There were three levels of SS and Police Leaders, these being:

- Supreme SS and Police Leader (Höchster SS- und Polizeiführer (HöSSPF)): These SS and Police Leaders had command over all SS units in a conquered country. There were only two such commands established, one in Ukraine and the other in Italy.
- Higher SS and Police Leader (Höherer SS- und Polizeiführer (HSSPF)): These commands held authority over a region, district, or state. They were "de facto" equal in power inside Germany to their "often nominal superior", the NSDAP regional Gauleiter.
- SS and Police Leader (SS- und Polizeiführer (SSPF)): These SS commands were in charge of specific cities, usually important or significant ones. They were subordinate to the HSSPF.

===Main office commands===
By 1942 all activities of the SS were managed through twelve main offices.

- Persönlicher Stab Reichsführer-SS Hauptamt (Personal Staff of the Reich Leader SS)
- SS-Hauptamt (Main Administrative Office; SS-HA)
- SS-Führungshauptamt (SS Main Operational Office; SS-FHA)
- Reichssicherheitshauptamt (Reich Security Main Office; RSHA)
- Ordnungspolizei Hauptamt (Order Police Main Office; Orpo)
- Wirtschafts- und Verwaltungshauptamt (Economic and Administration Main Office; SS-WVHA)
- Hauptamt SS-Gericht (Main Office of SS Legal Matters)
- SS-Rasse- und Siedlungshauptamt (SS Office of Race and Settlement; RuSHA)
- SS-Personalhauptamt (SS Personnel Main Office)
- Hauptamt Volksdeutsche Mittelstelle (Racial German Assistance Main Office; VOMI)
- SS-Schulungsamt (SS Education Office)
- Hauptamt Reichskommissar für die Festigung Deutschen Volkstums (Main Office of the Reich Commissioner for the Consolidation of German Nationhood; RKFDV)

The hierarchy of command in the main offices was:

- Office Chief (Chef): The Chief of a Main Office was referred to by the title of Chef followed by the office code. For instance, Reinhard Heydrich was known by the title Chef der Sicherheitspolizei und des SD (Chief of Security Police and SD) or CSSD, while serving as the overall office commander of the Reich Security Main Office.
- Department Chief (Amtschef): The title of department chief was the most commonly used and held by countless SS officers and could be extended to sub-department heads, as well. For example, Heinrich Müller was department chief of the RSHA "Amt IV" (Dept. 4): the Gestapo. Adolf Eichmann was the commander of Referat IV B4 (Sub-Department IV B4) that was the Gestapo's inner department of Jewish Affairs.

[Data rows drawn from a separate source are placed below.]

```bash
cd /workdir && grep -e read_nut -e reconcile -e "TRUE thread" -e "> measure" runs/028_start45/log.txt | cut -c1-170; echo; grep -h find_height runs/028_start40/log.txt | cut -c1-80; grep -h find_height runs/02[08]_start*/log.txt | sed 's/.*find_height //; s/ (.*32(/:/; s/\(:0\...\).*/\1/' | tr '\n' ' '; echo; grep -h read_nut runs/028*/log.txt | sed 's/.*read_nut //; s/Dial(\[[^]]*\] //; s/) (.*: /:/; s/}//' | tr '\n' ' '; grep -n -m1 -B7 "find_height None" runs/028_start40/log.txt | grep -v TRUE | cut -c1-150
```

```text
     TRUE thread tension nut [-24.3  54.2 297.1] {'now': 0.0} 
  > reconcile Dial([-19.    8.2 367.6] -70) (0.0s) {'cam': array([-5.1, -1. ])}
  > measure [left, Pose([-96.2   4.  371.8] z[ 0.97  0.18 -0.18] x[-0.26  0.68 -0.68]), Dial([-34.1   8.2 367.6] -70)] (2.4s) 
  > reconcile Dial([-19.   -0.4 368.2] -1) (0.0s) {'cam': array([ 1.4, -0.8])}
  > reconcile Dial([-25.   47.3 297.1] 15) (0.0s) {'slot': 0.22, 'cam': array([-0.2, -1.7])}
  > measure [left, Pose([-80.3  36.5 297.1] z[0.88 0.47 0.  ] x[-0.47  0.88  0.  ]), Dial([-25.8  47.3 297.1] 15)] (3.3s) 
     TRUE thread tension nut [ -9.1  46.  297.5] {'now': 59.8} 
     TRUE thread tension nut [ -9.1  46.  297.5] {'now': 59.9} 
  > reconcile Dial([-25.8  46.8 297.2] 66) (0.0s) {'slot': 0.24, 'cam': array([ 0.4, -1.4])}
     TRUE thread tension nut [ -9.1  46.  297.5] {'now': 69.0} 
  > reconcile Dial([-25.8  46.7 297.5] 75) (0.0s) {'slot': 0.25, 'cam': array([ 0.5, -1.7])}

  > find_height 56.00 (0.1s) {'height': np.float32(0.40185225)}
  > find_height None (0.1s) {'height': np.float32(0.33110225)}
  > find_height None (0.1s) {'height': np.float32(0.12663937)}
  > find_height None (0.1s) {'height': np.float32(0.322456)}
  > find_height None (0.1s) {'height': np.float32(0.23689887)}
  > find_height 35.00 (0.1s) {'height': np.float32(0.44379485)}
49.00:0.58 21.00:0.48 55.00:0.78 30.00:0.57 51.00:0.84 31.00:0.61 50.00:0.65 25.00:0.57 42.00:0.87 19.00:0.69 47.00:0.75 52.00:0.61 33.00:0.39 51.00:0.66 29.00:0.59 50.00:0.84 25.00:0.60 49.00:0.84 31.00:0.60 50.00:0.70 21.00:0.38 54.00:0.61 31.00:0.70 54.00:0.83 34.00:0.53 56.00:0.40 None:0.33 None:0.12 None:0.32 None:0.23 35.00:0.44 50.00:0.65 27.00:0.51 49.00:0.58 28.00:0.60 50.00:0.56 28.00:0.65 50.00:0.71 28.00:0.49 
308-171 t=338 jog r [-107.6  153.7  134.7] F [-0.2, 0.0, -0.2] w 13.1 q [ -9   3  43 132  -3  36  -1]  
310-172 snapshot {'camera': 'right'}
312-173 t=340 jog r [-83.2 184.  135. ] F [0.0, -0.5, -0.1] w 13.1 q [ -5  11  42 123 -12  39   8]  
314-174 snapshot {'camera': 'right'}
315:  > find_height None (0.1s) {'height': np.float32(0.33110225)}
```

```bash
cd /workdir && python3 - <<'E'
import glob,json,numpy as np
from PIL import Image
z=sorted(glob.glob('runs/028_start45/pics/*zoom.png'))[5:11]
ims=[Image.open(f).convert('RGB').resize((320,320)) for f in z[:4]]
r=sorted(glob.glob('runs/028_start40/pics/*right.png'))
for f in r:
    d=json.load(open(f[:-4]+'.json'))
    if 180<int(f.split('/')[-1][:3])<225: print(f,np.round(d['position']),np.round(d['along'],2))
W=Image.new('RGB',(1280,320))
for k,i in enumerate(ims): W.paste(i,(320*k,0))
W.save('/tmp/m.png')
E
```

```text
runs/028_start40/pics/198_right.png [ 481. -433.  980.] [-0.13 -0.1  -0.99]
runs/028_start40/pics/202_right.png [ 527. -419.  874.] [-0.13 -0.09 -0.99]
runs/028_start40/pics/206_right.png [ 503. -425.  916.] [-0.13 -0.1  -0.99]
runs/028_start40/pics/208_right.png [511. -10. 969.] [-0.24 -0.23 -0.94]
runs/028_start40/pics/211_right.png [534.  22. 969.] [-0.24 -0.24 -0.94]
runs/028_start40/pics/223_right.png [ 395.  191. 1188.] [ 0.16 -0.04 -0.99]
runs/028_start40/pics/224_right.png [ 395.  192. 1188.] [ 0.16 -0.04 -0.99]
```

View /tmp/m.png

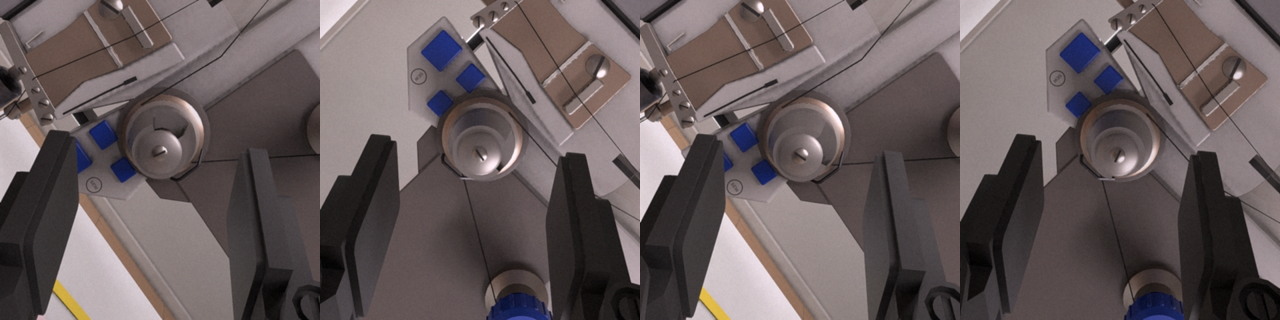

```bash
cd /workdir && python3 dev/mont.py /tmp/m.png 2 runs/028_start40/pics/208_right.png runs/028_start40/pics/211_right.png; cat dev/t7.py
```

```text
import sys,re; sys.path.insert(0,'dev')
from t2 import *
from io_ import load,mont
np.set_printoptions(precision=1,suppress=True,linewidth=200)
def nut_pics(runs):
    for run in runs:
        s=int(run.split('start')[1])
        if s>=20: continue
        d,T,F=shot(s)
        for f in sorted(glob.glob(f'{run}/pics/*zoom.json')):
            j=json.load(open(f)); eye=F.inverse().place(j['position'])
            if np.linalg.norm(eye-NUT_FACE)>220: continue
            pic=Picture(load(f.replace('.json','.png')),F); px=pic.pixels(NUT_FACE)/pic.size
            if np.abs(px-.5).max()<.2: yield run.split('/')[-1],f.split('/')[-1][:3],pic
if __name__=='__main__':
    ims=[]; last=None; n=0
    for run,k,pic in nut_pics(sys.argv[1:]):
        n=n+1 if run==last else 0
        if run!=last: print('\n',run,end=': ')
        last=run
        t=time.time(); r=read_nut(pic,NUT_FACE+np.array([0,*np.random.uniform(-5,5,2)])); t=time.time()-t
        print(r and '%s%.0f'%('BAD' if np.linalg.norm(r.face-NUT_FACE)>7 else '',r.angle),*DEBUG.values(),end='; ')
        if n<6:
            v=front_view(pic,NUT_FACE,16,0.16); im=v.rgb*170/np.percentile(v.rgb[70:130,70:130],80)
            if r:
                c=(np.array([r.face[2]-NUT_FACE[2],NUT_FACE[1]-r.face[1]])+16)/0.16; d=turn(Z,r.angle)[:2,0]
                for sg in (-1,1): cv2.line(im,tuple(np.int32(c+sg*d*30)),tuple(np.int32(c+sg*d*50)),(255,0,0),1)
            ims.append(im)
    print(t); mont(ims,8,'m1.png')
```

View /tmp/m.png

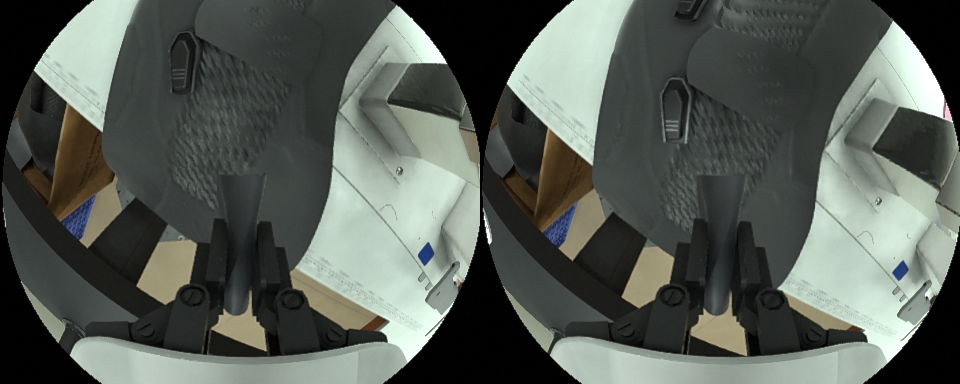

He was known as the Amtschef, RSHA (IV-B4), and was Müller's subordinate.
- Chief of Staff (Chef des Stabs): Each department typically had a Chief of Staff, known by the title "Chief of the Staff" to avoid confusion with the title "Stabschef", which was a rank of the Nazi stormtroopers.

Below the level of Department heads existed a plethora of administrative and bureaucratic titles to indicate positions as Assistant Department Heads, staff officers, and other clerical duties within the various main offices.

==Security police commands==
The offices of the Gestapo in major towns and cities were known as "Stapo-Leitstellen". Smaller towns and some villages maintained smaller Gestapo offices known simply as "Stapostellen". The Sicherheitsdienst was organized in a different manner, grouped in SD-Abschnitte with smaller SD-Unterabschnitte commands (SD districts and sub-districts). Both the Gestapo, SD, and the similarly organized Kriminalpolizei were overseen by an SS Police official known as Inspekteur der Sicherheitspolizei und des SD. In occupied territories, this commander was known by the alternate title Befehlshaber der Sicherheitspolizei und des SD.

==Death's Head commands==
The Totenkopfverbände maintained a hierarchy of Nazi concentration camp titles, in the following order:

- Kommandant
- Lagerführer
- Rapportführer
- Blockführer

==Special Unit commands==
The Einsatzgruppen were regimental sized mobile death squads that were further sub-divided into Einsatzkommandos, which were company-sized formations. The Einsatzgruppen units perpetrated atrocities in the occupied Soviet Union, including mass murder of Jews, communists, prisoners of war, and hostages, and played a key role in the Holocaust.